The snack bar people clutch their bellies, laughing. The clerk is a young and inexperienced woman. She has no idea that she is dealing with a madman. Blushing, she insists on having her say. “Mr. Mešťanek! Mr. Mešťanek! HAVE YOU FINISHED? Let ME say something, too!”

Her faltering voice expresses a desire to sound authoritative and decisive and it surprises the holy man so much that he pauses just half a second for breath. The clerk uses her chance to take out of her briefcase a document and read it. “The town council has decided to renew from the first of February of this year its contract with Alfred Mešťanek for the lease of the car park. Do you understand? Here it is!” She hands the paper to the man of God.

Freddy takes a breath as if about to say something, but stunned, he reaches for the paper. The clerk shuts her briefcase. She has done her job and there is nothing else to keep her here. She turns round and leaves.

Holy Freddy holds the council’s decision carefully, with two fingers.

“See, Freddy?” the snack bar manager tells him amiably. “You’ve been bitching so much, cursing us so often, and now you’re rid of us.” He slaps his back jovially.

A cloud of dust and insects rises from the sackcloth. The hermit still can’t understand.

“It will all be yours again from February,” says the snack bar operator. “That’s in a few days. And we, gentlemen,” he turns to his employees, “can start packing. We needn’t even open tomorrow.” He turns around and walks to the booths. His employees follow him.

Freddy remains standing there, stunned. He brings the document closer to his eyes. Then he lowers his hands. Somewhere, in the darkest recess of his consciousness, a device is switched on. His eyes glaze over. He sees himself walking contentedly between two rows of parked vehicles. He smiles. He holds on happily to his red bag, stuffed full of coins, resting on his voluminous belly. “Good morning! How long? Two hours? That will be four crowns, please: a crown for half an hour, four for two hours, and ten for three hours. Each additional hour ten crowns, please. Yes, please: turn round, you’ll find a space free between the yellow Mercedes and the white Škoda.”

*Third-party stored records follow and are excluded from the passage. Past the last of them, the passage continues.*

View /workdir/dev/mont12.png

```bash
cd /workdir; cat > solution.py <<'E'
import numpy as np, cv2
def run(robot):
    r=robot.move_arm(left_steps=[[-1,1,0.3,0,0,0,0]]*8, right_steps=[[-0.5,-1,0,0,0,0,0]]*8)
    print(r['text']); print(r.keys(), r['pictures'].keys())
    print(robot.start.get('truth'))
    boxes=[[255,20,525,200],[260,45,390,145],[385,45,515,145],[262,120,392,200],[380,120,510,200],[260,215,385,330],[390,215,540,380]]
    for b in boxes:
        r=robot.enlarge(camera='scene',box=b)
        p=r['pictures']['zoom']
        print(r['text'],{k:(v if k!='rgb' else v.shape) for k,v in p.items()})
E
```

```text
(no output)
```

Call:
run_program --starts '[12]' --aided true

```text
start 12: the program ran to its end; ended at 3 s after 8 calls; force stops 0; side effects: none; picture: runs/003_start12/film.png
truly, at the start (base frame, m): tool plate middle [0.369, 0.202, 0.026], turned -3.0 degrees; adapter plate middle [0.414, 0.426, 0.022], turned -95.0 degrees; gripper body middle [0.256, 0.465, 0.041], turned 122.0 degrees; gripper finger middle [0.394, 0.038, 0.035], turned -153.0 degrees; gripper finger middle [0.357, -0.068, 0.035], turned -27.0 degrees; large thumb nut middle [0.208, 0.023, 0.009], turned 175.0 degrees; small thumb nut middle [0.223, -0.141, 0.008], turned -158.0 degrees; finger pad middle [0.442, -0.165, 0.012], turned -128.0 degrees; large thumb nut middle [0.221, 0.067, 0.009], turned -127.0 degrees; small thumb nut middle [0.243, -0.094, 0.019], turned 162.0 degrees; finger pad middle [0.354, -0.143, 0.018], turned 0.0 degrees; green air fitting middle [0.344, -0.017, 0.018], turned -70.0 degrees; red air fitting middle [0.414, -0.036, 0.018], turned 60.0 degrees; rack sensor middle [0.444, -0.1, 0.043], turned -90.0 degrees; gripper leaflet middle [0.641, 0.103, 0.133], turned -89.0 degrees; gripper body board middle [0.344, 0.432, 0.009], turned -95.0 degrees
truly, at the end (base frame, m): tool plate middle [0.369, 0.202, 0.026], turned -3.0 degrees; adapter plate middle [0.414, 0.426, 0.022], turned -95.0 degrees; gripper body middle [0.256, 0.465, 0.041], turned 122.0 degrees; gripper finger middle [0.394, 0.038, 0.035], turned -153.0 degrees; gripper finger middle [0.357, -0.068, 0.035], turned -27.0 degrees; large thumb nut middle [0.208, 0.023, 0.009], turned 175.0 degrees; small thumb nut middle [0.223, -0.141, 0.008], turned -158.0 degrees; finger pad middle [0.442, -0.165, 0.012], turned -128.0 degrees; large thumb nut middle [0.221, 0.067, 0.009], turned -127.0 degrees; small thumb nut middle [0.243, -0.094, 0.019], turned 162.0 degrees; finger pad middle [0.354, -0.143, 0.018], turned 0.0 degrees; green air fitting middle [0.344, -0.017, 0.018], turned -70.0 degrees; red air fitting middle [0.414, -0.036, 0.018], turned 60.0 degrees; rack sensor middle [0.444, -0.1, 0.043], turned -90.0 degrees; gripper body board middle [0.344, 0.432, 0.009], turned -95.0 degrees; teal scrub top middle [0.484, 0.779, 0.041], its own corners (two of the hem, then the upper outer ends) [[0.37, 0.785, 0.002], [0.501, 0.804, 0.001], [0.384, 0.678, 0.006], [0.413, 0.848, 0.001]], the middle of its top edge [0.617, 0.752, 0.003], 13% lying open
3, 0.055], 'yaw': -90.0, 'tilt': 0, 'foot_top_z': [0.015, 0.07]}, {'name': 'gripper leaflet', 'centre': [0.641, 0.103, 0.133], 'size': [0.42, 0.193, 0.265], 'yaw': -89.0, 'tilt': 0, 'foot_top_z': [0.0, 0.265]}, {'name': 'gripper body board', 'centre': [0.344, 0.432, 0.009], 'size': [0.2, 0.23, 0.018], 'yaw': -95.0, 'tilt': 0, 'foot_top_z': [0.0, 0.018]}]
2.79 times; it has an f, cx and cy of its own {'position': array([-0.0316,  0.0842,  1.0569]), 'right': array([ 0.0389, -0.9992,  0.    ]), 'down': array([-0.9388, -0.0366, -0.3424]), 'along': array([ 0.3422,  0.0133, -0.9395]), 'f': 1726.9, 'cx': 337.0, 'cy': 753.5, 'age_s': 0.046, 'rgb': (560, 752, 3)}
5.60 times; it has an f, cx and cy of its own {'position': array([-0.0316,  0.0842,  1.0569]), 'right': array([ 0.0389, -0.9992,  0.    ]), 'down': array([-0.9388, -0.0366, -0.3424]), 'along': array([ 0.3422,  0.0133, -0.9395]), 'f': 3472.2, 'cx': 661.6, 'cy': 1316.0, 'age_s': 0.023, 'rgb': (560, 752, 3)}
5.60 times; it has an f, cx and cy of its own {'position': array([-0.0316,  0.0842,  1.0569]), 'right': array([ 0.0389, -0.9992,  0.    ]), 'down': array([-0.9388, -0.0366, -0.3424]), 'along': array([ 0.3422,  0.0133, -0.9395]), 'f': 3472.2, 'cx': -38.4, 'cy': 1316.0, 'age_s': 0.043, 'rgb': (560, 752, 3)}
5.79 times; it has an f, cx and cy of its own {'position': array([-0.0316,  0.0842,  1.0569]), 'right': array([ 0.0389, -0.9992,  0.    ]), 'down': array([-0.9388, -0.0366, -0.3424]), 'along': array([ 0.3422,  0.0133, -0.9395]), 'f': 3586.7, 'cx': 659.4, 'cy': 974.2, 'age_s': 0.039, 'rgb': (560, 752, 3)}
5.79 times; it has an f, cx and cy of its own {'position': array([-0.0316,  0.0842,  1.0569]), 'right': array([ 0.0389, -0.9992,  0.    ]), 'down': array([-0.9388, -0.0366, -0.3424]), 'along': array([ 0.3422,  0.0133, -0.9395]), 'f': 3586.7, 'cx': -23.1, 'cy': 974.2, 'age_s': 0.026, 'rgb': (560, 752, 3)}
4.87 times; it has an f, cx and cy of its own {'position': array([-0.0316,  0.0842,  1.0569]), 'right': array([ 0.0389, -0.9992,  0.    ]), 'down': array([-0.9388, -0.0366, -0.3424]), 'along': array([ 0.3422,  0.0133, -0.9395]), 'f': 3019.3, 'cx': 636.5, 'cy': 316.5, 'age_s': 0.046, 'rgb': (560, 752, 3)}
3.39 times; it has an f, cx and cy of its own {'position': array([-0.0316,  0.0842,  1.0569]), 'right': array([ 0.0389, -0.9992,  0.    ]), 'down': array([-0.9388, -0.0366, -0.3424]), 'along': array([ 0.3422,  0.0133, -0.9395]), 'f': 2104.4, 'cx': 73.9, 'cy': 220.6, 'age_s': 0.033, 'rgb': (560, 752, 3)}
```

The holy man crawls back to his burrow in the trailer. He has a massive headache. He presses his head with both hands as if about to rip out his long greasy hair. His eyes bulge. He opens and closes his mouth. He chomps his jaws. He gasps for air like a Christmas carp. Whimpering sounds escape from his lips, quiet at first, but louder a moment later. If anyone had stood behind the fibreboard wall of Piggybank’s trailer, he would have heard inarticulate groans alternating with expressions like “Thank you kindly,” “Much obliged,” “Yes, ten, please,” “How may I help you?” “Grateful indeed, Sir,” and so on. And so it goes on all night. Around midnight, dull blows resound from the trailer. The car park attendant is banging his head in a regular rhythm on the trailer walls. The banging dies down by daybreak. Exhausted, Freddy Piggybank sinks into a deep, dreamless, but refreshing and energizing sleep.